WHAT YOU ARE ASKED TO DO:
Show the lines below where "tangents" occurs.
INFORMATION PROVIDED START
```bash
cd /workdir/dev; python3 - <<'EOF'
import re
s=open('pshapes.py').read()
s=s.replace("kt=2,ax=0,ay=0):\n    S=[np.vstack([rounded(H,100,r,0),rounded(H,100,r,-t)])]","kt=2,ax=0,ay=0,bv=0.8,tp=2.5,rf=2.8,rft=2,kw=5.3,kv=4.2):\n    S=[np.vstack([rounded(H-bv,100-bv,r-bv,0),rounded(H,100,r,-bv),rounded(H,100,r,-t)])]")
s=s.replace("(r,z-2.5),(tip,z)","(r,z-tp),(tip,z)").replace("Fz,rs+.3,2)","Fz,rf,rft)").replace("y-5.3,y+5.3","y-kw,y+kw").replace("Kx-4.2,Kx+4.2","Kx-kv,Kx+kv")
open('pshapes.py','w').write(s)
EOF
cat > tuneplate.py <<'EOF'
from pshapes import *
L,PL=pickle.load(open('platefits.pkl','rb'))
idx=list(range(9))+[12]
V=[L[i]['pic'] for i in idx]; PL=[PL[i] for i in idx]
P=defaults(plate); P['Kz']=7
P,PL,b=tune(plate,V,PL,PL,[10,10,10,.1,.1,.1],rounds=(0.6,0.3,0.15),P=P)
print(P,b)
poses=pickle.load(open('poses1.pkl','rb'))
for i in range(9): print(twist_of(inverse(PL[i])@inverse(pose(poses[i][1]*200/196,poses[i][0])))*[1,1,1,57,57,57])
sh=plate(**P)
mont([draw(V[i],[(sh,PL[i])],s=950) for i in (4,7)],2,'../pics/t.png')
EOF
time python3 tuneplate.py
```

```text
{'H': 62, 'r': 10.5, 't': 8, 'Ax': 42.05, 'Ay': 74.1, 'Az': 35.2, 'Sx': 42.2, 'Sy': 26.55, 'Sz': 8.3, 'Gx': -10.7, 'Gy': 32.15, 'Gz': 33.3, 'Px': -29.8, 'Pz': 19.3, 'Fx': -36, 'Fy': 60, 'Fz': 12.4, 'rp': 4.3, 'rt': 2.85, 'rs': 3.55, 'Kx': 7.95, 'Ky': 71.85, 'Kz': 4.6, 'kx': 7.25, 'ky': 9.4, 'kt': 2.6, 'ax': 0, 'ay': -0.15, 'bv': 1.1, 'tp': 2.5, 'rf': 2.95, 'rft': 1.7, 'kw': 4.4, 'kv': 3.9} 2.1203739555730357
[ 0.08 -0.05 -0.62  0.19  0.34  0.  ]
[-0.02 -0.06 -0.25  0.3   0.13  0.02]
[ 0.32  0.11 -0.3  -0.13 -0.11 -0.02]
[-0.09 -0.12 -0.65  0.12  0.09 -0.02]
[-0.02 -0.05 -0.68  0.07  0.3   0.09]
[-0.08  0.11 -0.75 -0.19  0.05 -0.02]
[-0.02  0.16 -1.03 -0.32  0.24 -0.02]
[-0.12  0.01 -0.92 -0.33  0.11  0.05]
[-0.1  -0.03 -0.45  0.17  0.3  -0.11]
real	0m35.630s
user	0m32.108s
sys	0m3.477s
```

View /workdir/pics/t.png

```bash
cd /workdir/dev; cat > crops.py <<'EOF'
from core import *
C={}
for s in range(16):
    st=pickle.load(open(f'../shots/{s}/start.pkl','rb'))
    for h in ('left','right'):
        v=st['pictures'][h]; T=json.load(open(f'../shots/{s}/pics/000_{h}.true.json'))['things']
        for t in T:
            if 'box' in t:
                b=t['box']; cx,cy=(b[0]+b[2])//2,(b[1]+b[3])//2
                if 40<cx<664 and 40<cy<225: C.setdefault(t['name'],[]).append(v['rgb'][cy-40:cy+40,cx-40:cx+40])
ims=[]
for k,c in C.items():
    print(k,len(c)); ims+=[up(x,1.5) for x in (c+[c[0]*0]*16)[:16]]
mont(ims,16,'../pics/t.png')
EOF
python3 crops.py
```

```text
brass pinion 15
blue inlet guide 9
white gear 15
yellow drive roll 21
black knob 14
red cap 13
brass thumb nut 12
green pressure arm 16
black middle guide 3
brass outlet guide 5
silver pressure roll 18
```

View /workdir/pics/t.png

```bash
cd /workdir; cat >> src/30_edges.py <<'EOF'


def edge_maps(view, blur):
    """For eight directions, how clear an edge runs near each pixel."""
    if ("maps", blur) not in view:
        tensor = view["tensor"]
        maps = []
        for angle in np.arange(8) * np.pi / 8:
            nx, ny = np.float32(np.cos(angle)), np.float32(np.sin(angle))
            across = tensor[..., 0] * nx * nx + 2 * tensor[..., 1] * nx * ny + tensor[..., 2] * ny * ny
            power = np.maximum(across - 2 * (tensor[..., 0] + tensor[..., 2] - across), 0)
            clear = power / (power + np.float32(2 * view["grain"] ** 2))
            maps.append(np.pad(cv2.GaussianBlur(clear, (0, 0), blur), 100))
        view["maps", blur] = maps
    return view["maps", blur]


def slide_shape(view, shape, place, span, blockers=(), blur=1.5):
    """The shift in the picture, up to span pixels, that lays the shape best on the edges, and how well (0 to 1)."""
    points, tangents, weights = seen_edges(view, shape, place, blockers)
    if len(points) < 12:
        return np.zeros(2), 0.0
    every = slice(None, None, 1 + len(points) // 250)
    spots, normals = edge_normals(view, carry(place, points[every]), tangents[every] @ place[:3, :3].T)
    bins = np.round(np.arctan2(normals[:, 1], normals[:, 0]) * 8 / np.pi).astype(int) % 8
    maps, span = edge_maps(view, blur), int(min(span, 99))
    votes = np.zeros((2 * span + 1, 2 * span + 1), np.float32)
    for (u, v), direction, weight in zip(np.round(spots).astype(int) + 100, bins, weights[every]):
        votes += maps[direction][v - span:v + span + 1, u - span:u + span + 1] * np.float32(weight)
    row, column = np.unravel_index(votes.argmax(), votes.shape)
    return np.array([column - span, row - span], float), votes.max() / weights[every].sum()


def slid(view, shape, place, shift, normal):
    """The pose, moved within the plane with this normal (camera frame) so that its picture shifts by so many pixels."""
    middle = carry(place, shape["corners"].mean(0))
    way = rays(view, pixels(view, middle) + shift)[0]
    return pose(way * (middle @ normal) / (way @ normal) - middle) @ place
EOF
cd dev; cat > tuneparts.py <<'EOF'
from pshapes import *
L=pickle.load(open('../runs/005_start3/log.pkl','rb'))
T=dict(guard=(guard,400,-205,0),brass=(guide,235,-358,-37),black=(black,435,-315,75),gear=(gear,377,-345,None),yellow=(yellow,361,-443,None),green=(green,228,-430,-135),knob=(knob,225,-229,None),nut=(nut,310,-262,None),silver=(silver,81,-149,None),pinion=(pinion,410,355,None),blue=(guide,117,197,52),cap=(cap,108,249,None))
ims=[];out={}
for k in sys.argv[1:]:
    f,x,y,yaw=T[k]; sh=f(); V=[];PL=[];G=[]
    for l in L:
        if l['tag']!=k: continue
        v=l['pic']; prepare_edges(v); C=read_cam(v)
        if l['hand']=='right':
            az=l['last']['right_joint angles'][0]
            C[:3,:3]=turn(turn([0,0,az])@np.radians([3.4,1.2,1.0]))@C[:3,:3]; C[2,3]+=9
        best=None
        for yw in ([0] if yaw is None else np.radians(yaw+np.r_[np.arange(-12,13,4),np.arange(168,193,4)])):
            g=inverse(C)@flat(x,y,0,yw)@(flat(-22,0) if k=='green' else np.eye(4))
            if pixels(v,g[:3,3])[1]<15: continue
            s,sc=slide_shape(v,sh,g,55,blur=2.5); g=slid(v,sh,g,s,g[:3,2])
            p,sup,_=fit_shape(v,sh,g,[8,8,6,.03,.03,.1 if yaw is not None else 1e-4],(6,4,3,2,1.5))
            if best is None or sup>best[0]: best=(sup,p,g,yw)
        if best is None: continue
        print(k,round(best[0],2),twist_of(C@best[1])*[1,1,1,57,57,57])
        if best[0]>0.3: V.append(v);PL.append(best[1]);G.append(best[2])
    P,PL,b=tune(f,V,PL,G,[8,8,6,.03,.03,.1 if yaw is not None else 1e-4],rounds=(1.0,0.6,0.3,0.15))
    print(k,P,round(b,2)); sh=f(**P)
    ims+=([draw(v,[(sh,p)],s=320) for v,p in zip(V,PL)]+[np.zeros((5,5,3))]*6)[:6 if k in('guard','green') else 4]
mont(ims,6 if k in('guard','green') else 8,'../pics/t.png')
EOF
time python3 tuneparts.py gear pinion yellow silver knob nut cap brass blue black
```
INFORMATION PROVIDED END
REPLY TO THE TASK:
    points, tangents, weights = seen_edges(view, shape, place, blockers)
    spots, normals = edge_normals(view, carry(place, points[every]), tangents[every] @ place[:3, :3].T)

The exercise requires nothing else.